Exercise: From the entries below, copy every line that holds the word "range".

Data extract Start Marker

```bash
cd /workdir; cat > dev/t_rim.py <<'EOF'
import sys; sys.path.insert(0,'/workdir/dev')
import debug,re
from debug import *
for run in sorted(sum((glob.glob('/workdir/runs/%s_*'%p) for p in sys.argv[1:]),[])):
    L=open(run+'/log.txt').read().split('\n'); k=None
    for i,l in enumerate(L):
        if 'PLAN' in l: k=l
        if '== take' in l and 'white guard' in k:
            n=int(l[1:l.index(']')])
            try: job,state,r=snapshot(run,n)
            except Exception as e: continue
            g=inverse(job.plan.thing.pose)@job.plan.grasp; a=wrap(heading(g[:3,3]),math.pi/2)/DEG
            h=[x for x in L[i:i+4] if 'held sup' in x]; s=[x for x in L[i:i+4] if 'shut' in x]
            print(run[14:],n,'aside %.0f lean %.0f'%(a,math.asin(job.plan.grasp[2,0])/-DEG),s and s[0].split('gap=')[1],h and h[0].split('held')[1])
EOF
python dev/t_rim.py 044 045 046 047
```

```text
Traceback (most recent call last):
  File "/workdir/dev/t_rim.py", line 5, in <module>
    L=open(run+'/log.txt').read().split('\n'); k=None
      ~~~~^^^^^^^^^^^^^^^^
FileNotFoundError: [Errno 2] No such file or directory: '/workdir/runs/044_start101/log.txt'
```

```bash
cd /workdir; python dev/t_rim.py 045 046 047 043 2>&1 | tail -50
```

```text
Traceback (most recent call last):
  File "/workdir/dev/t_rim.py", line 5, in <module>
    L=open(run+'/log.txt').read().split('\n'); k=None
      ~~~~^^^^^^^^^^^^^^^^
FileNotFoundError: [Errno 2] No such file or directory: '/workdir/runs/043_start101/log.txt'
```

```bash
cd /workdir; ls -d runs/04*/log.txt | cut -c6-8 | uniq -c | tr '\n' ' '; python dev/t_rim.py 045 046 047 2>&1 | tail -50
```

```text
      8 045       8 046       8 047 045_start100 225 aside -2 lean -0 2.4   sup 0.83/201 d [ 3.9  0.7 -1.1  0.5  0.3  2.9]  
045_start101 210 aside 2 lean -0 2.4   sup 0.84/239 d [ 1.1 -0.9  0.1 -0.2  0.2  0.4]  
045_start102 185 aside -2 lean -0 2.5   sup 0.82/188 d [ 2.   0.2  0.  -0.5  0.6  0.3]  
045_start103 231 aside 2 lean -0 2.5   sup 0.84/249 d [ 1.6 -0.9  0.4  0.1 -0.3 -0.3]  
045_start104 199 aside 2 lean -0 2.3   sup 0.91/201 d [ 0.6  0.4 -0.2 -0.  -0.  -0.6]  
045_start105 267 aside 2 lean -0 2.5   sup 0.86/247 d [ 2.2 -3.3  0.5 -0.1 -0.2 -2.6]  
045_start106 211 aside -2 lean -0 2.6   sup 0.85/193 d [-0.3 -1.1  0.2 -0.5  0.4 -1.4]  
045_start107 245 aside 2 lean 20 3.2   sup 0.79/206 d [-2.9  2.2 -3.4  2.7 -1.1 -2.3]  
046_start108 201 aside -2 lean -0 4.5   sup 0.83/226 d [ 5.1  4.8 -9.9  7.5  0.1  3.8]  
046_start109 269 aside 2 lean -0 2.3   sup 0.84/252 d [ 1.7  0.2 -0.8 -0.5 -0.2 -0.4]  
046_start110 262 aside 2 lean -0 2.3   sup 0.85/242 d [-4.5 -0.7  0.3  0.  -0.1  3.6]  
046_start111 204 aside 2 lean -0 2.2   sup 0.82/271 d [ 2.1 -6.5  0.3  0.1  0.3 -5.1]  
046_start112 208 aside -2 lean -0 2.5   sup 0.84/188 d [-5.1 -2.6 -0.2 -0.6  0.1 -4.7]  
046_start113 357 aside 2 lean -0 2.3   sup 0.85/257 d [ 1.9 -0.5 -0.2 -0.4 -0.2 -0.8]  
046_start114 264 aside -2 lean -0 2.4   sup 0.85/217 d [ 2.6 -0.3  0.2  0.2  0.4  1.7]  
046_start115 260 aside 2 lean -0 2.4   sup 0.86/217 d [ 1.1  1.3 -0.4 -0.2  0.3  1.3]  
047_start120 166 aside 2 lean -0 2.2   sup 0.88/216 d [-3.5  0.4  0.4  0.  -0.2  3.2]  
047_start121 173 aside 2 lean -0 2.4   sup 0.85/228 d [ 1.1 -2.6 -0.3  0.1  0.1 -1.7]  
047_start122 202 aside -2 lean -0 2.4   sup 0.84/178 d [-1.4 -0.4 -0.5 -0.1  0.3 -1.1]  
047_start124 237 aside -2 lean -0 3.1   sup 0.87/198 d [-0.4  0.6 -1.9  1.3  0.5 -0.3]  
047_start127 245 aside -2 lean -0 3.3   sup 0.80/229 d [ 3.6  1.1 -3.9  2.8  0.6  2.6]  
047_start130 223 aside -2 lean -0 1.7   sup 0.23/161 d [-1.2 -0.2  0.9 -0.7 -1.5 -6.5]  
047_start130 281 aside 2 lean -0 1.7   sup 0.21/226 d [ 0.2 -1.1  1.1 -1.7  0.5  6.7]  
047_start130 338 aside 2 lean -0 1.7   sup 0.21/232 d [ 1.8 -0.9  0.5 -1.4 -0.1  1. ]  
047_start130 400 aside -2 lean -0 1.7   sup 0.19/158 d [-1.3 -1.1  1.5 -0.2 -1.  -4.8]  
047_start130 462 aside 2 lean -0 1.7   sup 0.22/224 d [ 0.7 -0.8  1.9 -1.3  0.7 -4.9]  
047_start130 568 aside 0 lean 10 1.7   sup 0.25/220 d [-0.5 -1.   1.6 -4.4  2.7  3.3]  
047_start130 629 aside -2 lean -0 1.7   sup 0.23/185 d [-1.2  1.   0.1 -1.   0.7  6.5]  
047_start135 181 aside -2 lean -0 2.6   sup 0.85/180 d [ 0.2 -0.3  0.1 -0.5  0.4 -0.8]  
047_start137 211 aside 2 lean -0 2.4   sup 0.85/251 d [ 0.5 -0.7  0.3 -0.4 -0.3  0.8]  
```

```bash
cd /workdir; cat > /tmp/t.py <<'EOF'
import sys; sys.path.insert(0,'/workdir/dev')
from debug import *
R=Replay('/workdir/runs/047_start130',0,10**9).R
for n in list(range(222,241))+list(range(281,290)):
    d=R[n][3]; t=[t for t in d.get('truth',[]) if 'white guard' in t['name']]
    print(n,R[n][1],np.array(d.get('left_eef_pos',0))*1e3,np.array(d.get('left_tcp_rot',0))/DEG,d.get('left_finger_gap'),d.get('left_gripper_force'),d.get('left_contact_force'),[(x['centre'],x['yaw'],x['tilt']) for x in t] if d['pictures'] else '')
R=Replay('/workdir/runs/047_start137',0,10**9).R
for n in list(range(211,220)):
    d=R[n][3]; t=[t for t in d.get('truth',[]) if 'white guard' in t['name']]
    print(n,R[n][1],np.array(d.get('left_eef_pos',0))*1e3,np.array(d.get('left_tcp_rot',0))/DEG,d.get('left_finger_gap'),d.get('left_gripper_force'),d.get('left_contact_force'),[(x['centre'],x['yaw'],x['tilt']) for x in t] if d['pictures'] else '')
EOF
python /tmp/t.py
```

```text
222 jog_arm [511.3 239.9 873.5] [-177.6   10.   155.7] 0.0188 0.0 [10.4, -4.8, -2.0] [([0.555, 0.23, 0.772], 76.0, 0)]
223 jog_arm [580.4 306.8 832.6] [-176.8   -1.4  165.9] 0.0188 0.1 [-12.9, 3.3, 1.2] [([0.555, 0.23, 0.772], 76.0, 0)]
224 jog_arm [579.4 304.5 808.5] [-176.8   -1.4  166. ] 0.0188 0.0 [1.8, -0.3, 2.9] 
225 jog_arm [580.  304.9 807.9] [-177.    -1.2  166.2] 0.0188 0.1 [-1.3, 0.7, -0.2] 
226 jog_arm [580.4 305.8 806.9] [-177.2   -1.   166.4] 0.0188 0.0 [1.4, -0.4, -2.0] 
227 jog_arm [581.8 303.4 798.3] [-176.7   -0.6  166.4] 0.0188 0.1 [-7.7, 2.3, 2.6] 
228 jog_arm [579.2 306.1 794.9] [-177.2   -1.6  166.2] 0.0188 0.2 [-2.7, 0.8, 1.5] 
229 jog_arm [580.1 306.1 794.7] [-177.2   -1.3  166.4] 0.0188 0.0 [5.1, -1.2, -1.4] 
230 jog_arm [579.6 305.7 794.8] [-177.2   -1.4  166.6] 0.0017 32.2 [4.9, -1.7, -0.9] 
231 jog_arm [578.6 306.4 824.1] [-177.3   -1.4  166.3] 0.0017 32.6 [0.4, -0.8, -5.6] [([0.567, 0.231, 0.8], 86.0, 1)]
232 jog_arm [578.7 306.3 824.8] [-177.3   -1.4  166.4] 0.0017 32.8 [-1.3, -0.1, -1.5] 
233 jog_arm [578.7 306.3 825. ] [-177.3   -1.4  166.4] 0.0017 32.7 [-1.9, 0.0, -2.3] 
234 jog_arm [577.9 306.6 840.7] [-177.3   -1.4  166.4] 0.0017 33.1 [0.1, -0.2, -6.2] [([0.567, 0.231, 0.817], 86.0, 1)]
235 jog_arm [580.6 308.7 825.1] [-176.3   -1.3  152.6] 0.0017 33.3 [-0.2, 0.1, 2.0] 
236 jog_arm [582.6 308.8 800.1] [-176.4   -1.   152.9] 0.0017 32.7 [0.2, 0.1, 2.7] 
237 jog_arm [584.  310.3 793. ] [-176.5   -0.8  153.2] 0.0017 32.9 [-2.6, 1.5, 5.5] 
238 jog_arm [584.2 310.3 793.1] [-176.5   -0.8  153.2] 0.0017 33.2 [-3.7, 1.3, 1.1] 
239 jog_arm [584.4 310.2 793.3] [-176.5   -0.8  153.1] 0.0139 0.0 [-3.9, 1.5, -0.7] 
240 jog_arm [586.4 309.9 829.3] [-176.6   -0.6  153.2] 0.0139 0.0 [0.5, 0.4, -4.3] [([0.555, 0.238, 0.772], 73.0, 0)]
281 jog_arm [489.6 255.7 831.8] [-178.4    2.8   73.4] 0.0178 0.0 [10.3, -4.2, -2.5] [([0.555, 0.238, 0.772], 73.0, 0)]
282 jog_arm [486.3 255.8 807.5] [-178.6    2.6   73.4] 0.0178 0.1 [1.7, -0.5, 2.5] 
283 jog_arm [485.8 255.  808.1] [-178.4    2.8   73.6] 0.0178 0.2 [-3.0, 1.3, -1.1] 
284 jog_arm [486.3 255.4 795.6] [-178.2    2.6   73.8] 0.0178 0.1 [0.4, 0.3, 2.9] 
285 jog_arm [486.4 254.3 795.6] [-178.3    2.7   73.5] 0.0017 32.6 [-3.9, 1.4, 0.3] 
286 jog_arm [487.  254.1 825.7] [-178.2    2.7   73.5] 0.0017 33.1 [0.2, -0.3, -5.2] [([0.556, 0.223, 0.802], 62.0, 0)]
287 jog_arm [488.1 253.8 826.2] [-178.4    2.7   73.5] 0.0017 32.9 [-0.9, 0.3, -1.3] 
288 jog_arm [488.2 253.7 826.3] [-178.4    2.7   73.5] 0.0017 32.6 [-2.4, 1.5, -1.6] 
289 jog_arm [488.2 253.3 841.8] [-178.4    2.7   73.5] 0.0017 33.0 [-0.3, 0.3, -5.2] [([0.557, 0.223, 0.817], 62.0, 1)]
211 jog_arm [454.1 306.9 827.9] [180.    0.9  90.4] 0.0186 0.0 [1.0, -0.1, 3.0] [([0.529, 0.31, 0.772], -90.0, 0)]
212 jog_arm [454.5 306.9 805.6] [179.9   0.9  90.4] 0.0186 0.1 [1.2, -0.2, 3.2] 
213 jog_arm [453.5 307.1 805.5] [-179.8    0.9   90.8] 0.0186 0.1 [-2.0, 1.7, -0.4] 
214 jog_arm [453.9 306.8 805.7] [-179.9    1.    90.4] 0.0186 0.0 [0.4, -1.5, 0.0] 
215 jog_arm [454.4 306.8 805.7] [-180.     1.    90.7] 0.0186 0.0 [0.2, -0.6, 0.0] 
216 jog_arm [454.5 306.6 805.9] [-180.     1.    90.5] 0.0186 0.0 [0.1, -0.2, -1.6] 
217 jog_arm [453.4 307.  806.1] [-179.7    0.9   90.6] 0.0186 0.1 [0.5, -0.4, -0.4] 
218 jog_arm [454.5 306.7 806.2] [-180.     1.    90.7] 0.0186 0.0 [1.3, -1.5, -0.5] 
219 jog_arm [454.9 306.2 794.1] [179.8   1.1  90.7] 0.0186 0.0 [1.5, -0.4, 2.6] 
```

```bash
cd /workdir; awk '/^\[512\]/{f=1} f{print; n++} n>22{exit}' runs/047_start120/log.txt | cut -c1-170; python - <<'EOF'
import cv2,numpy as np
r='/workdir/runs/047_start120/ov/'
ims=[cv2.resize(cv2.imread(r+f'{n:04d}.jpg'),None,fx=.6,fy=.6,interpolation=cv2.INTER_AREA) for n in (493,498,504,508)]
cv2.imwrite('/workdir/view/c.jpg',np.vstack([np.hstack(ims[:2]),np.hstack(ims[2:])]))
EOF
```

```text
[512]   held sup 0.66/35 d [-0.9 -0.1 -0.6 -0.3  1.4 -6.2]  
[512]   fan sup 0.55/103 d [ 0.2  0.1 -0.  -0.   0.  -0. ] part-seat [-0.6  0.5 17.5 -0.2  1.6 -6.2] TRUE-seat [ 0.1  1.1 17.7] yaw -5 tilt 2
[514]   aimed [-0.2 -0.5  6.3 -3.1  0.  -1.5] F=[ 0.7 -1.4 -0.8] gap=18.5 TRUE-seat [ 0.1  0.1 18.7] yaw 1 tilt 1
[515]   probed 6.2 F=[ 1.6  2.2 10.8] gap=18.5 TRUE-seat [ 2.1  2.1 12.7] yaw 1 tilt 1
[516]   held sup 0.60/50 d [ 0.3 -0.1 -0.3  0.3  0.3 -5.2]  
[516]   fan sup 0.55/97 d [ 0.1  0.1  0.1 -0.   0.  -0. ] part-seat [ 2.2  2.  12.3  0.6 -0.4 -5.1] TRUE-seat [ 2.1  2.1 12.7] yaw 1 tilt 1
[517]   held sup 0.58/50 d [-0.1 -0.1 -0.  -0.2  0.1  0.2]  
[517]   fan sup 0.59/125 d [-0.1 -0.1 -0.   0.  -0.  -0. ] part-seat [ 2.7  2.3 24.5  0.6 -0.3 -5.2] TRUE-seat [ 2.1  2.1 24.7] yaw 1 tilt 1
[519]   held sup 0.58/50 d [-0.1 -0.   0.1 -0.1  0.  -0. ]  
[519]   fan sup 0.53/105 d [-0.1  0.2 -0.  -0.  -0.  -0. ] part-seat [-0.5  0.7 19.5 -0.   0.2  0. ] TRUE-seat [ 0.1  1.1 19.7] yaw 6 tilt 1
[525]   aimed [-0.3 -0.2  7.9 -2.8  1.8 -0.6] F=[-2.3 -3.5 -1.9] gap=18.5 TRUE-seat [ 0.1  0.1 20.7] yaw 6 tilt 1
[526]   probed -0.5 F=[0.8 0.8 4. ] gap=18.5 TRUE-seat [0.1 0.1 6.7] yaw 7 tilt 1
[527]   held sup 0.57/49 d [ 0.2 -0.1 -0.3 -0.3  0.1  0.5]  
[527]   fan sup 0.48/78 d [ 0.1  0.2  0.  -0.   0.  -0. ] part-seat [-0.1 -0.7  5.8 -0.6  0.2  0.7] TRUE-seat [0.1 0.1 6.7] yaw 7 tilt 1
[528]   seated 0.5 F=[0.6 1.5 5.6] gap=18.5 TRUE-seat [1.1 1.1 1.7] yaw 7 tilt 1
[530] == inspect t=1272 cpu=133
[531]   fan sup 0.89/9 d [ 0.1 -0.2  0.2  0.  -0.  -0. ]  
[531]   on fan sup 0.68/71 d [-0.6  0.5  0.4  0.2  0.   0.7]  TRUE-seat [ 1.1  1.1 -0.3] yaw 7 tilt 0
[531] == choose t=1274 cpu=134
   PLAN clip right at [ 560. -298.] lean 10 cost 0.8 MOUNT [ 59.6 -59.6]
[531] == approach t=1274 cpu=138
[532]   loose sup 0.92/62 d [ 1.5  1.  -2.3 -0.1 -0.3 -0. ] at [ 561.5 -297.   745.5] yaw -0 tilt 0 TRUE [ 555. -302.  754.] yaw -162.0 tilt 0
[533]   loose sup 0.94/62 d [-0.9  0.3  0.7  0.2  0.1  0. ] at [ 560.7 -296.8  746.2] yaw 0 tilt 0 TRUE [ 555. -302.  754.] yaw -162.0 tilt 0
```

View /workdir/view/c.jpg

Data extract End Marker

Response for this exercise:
for n in list(range(222,241))+list(range(281,290)):
for n in list(range(211,220)):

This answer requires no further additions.